Merry Christmas to those who observe it and Happy Holidays to everyone else! Here are 15 facts about Christmas that you (probably) didn’t know.
1. Though Christmas celebrates the birth of Jesus Christ, there is no mention 25th of December in the Bible. Most historians believe he was actually born in the spring. It wasn't chosen as the official holiday until the 3rd Century. In A.D. 350, Pope Julius I, bishop of Rome, proclaimed December 25 the official celebration date for the birthday of Christ.
2. Gift-giving came from Holland. There, St. Nicholas' feast day is celebrated December 6 by children leaving out shoes overnight and finding little gifts from St. Nicolas in the morning. According to legend, hanging stockings came from the take of a poor man who couldn't afford his three daughters dowries: St. Nick dropped a bag of gold down their chimney one night so that the eldest could wed - but it fell into a stocking that was drying by the fire!

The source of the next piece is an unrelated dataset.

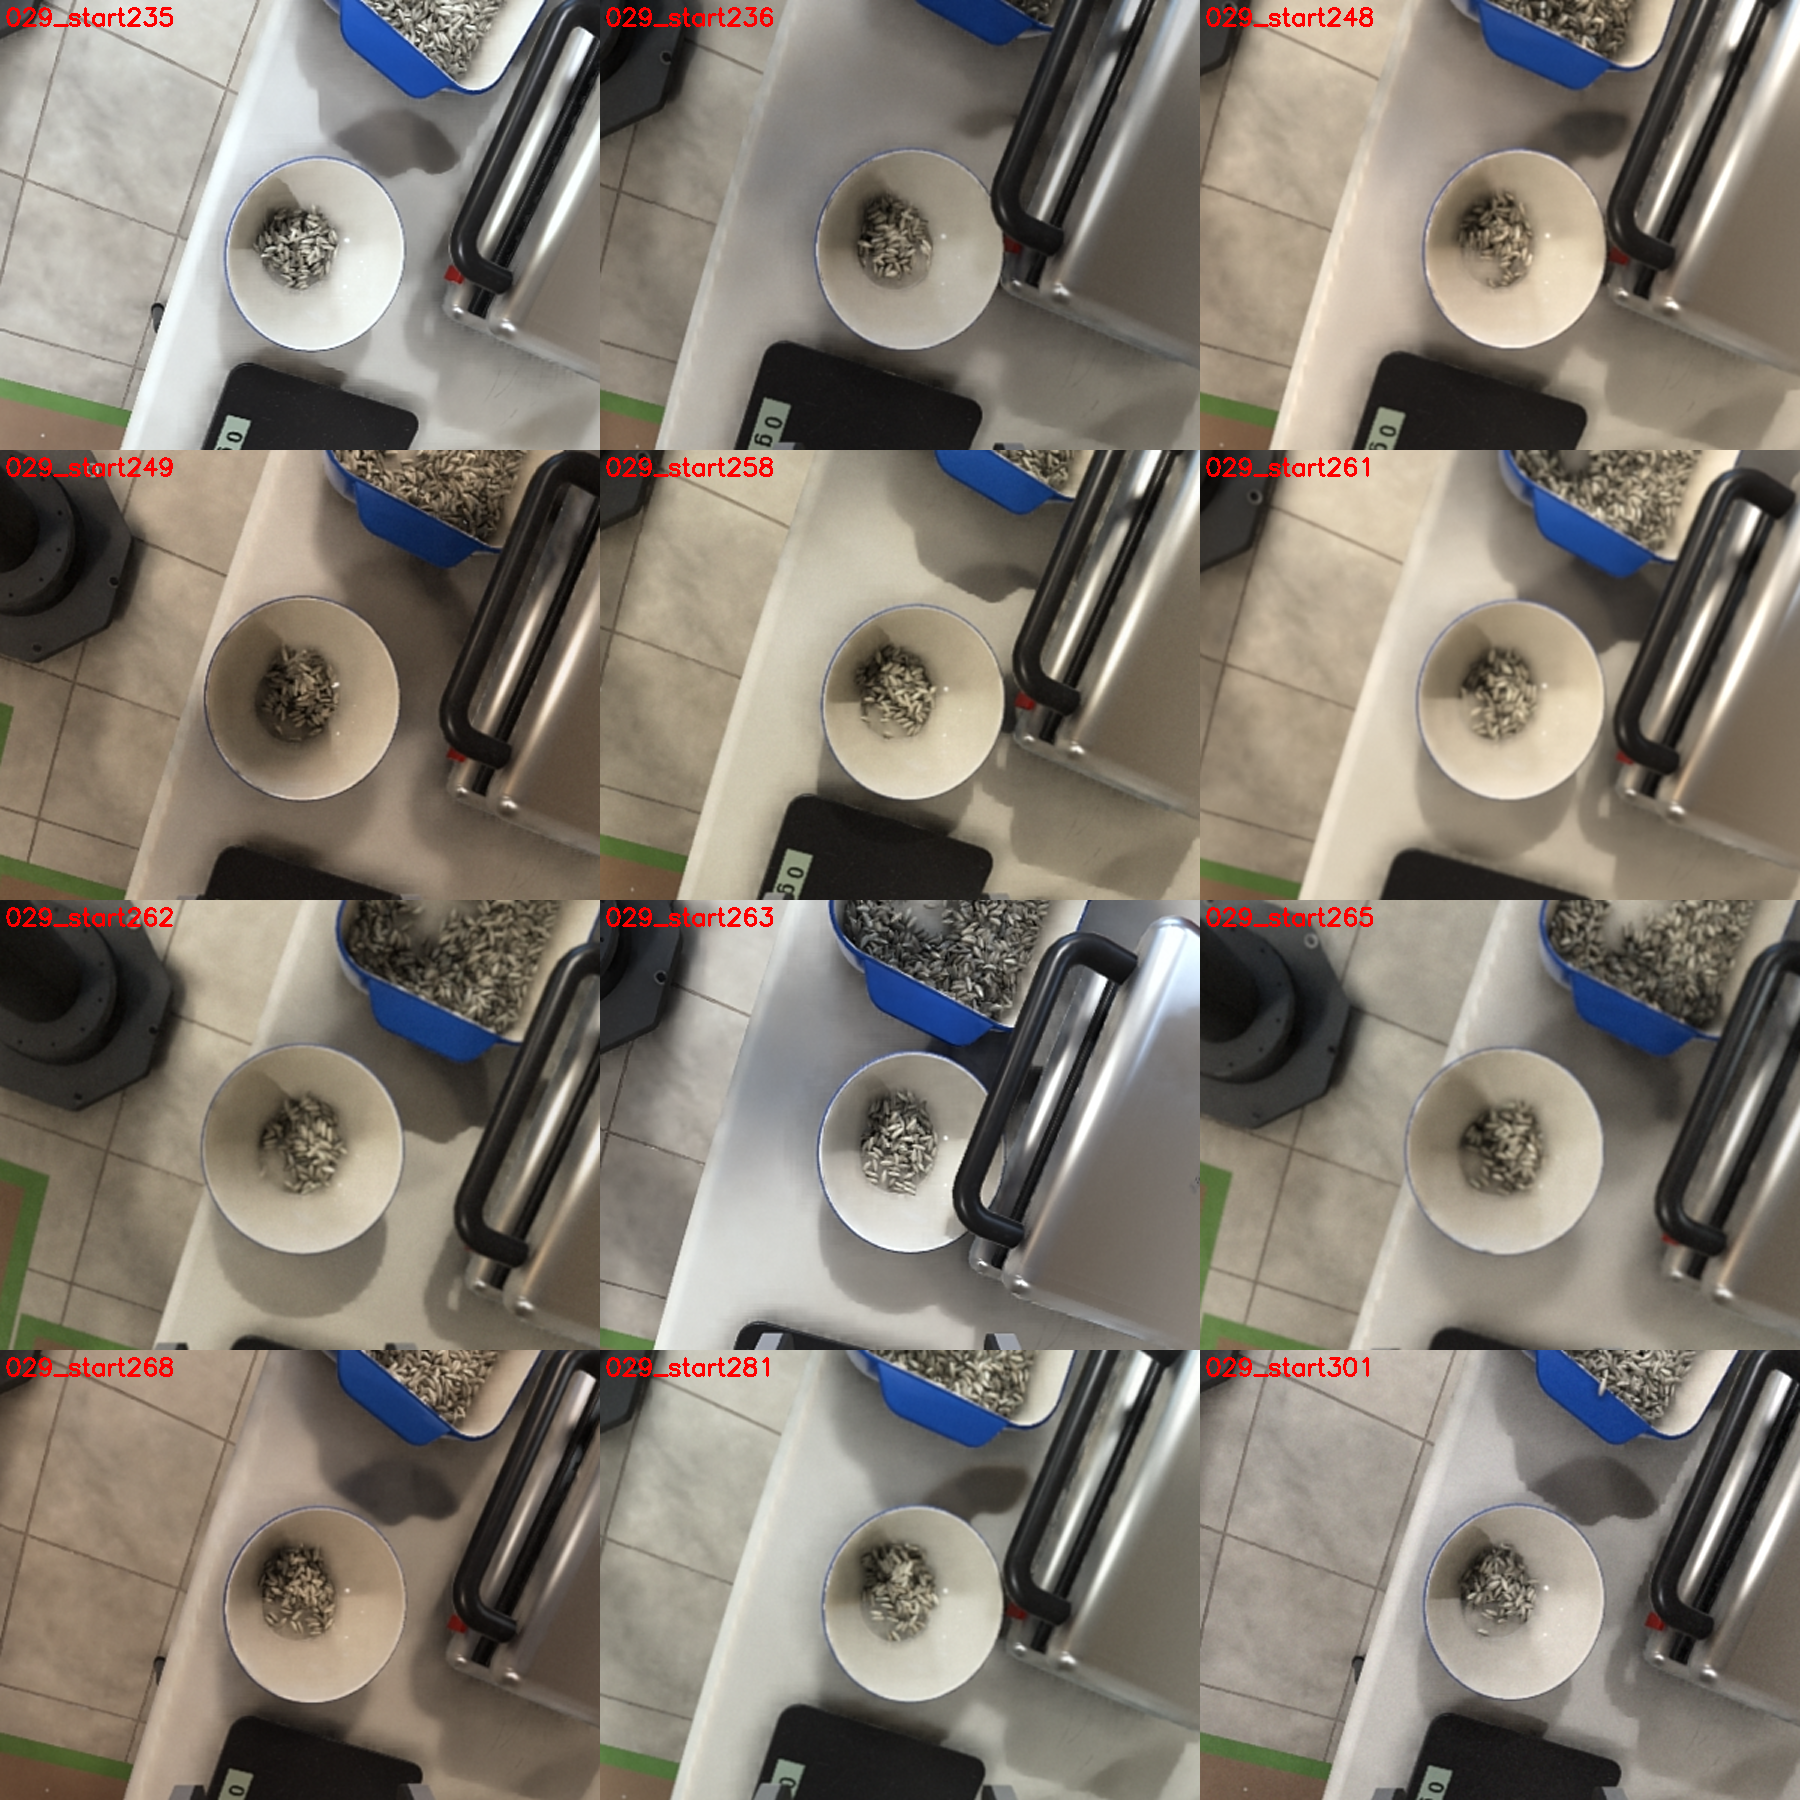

3. Santa Claus is based on a real person, St. Nikolas of Myra (also known as Nikolaos the Wonderworker, Bishop Saint Nicholas of Smyrna, and Nikolaos of Bari), who lived during the fourth century. Born in Patara (in modern-day Turkey), he is the world’s most popular non-Biblical saint, and artists have portrayed him more often than any other saint except Mary. He is the patron saint of banking, pawnbroking, pirating, butchery, sailing, thievery, orphans, royalty, and New York City.
4. Christmas trees have been sold in the U.S. since 1850.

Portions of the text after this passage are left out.